Movie junkies suffered a crippling blow to their understandings of the universe this week. If you put your ear to the ground in Hollywood, you could feel the vibrations as the Earth shifted to accommodate it.

I was blind, but now I see. In the dark.

As of this writing, Vin Diesel’s IMDB STARmeter is up 600%, week-over-week, and the entertainment windmills are spinning like industrial fans.

Fast & Furious made $72.5 million last weekend. That’s the largest April opening weekend ever. It’s the largest opening for a movie about cars ever. It’s the largest opening weekend of the year, annihilating pretenders like Watchmen and Monsters vs. Aliens. These are summer blockbuster numbers, people — and we’re not even in finals season yet.

Thankfully, Overthinking It is here to help you sort through the madness with a little philosophy about this strange world it turns out you’ve been living in all along — this world where Vin Diesel is a huge movie star —

Why Did You Ever Doubt Him?

When you come across an event or fact that defies your explanation of the world, the natural urge is to nudge your explanation of the world enough to fit in it. Contextualize it. Narrativize it. Give it a story and a place. Adjust your idea of the world to accommodate the new piece of information.

Hi guys! Miss me?

A bunch of folks in Hollywood are no doubt doing this right now. Clearly, Vin Diesel speaks to an underrepresented +18 male demographic that is not as enchanted with comic book adaptations as we thought. Clearly, American moviegoers crave multiracial heroes and fantasies about conspicuous consumption.

Clearly, Vin Diesel was always a huge movie star, and he just didn’t make a lot of movies in the last couple of years, since he’s been spending a lot of time stuck in development and raising money so he can act in and direct Hannibal the Conqueror.

(As I often say, in any sort of argument, “clearly” usually means, “I really think this is true, but I’m not going to provide any evidence of it.”)

Actually, take a moment to let that Hannibal part sink in. Check out the directorial credit on this page. That’s written by the guy who wrote Gladiator and Amistad.  Truly, there are more things in heaven and earth, Horatio, Than are dreamt of in your philosophy.

Anyway, for most people (and indeed for this site 99% of the time), retroactive explanations are not only enough, they’re what we go for. We all go through life looking in the rear view mirror, and just because it’s not perfect, that doesn’t mean it isn’t the way things work.

Movie star. Deal with it.

But I want to take a moment to invoke my favorite book of the decade so far, Nassim Taleb’s The Black Swan.

A Fast, Furious World

The Black Swan is about how history and the world are mainly and increasingly shaped by unlikely twists that nobody can ever successfully forecast.
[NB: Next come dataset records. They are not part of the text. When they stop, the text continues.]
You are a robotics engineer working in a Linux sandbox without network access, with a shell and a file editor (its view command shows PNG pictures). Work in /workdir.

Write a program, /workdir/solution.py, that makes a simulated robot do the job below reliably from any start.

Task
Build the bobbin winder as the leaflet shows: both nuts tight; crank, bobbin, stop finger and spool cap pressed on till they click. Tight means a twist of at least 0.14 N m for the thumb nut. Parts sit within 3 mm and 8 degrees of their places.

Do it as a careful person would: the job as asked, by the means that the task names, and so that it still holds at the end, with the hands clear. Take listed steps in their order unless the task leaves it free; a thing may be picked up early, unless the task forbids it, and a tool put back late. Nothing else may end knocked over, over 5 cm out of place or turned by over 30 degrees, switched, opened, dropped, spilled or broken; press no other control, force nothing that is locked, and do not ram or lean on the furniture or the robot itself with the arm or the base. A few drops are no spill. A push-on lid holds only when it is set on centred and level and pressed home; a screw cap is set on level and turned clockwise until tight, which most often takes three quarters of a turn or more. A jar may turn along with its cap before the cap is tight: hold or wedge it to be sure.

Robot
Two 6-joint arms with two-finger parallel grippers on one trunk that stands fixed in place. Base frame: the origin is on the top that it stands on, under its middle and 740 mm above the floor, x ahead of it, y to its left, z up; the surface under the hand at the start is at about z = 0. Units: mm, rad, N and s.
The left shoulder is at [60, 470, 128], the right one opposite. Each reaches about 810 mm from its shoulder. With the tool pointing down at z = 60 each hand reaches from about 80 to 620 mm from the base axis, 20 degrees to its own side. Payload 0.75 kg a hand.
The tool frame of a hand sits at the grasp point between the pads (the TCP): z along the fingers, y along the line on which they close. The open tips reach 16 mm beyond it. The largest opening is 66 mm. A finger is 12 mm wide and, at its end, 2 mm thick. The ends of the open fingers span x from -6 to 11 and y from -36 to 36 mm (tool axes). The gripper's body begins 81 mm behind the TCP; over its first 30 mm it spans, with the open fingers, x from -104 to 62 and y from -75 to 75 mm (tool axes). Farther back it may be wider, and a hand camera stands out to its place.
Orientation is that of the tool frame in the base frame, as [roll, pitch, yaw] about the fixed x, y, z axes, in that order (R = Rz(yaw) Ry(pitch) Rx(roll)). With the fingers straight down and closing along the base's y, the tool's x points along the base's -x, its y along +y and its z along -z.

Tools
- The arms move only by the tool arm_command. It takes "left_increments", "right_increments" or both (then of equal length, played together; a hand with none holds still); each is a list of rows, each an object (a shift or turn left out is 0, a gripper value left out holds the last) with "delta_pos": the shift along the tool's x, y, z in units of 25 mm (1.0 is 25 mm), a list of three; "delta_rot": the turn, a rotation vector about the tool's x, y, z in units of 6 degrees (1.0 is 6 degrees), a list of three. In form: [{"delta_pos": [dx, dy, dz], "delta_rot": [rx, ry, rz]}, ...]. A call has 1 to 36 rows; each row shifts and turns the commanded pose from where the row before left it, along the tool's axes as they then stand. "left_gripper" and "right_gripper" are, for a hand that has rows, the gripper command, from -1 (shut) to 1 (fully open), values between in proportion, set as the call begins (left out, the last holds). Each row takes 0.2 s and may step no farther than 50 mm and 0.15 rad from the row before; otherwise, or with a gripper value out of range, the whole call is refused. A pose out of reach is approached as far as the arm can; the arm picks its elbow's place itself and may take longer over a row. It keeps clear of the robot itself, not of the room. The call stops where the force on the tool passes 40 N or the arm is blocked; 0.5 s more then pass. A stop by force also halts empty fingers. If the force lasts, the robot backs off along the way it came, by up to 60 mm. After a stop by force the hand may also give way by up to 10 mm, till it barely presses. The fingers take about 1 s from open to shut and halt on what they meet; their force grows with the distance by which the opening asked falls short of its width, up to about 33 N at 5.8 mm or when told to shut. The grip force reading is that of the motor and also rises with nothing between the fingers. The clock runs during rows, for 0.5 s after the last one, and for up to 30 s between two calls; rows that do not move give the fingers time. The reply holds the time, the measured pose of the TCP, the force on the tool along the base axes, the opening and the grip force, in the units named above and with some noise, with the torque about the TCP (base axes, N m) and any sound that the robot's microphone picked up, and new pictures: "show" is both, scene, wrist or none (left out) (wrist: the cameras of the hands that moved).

The more we think we know what will happen, the more we will be sideswiped by what will actually happen, which will probably be crazy!

One of the book’s early supporting details is that people are really good at coming up with explanations after the fact that they would never be able to offer before something happens, and that this way of thinking is worth a lot less than we think it is.

Not Vin Diesel. Probably wishes he were Vin Diesel.

After Spider-Man, it’s obvious that comic-book movies straddle very fortuitous demographic dynamics, have built-in, pre-sold audiences of loyalists, and can make for great summer blockbusters. After The Lord of the Rings, three-and-a-half hour movies are clearly justified for theatrical release.

After the hundreds of millions of dollars are in and counted, those movies became mainstream signposts. People forget that their successes were far from foregone conclusions, and that you had to get gloriously crazy horror movie visionaries to venture so far from the beaten path to make them work in the first place.

Accepting retroactive explanations for phenomena is philosophically lazy, because such explanations rarely resemble the world as we experience it or faithfully describe the mechanisms of causality.

They imitate it, they reflect it back to us, but they don’t show up until the present moment has moved on, and since all of history is a myth, they’re myths as well (I’ve ventured pretty far from The Black Swan by now, but bear with me). We the living must exist in our moment, as Frost said, a present “too much for the senses,  / Too crowding, too confusing- / Too present to imagine.”

2 Fast 2 Furious

This, by the way, is why I always scoff at scientific evidence that begs the questions of free will or consciousness by introducing some mechanism by which to demystify them. Explanation and experience are different animals, and finding the reason the sun rises doesn’t change the fact that you have to get up in the morning. So, whether it works or not, it’s still just a retroactive explanation.

On history as myth: Every once in a while, I think about a historical person whom I can imagine with clarity, like, say

Abraham Lincoln, or the world that surrounds that person; the three-piece suits, the absurd mustaches, the tattered blue and gray bloody shirts waved by politicians, and I muse as to where it is. I can imagine it as vividly, or more so, than Dubai or New Jersey or any number of other real, fantastic places.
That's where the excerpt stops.